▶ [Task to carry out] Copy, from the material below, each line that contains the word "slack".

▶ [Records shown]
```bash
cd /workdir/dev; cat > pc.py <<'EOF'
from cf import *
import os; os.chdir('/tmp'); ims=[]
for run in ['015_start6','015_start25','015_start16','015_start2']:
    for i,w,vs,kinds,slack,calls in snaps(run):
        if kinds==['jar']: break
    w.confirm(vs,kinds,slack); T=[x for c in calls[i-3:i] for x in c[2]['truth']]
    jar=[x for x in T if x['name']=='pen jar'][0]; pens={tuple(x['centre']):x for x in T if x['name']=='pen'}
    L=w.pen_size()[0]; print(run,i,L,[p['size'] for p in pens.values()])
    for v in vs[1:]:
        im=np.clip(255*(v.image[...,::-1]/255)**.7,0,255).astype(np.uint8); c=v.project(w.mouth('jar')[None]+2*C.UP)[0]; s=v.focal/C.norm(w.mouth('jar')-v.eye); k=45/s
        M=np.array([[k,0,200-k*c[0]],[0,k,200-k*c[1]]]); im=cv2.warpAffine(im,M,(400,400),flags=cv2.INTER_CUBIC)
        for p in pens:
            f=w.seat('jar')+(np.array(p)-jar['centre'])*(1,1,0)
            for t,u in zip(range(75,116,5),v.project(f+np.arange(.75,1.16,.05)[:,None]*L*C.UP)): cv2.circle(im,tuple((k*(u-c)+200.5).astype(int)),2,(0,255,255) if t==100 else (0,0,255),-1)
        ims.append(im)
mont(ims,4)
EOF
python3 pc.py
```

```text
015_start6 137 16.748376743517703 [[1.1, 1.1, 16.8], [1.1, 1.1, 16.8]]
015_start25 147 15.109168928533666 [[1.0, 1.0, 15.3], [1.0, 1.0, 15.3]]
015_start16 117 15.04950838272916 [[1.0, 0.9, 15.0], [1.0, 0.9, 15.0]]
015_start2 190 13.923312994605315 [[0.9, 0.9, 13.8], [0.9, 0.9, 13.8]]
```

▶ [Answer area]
    for i,w,vs,kinds,slack,calls in snaps(run):
    w.confirm(vs,kinds,slack); T=[x for c in calls[i-3:i] for x in c[2]['truth']]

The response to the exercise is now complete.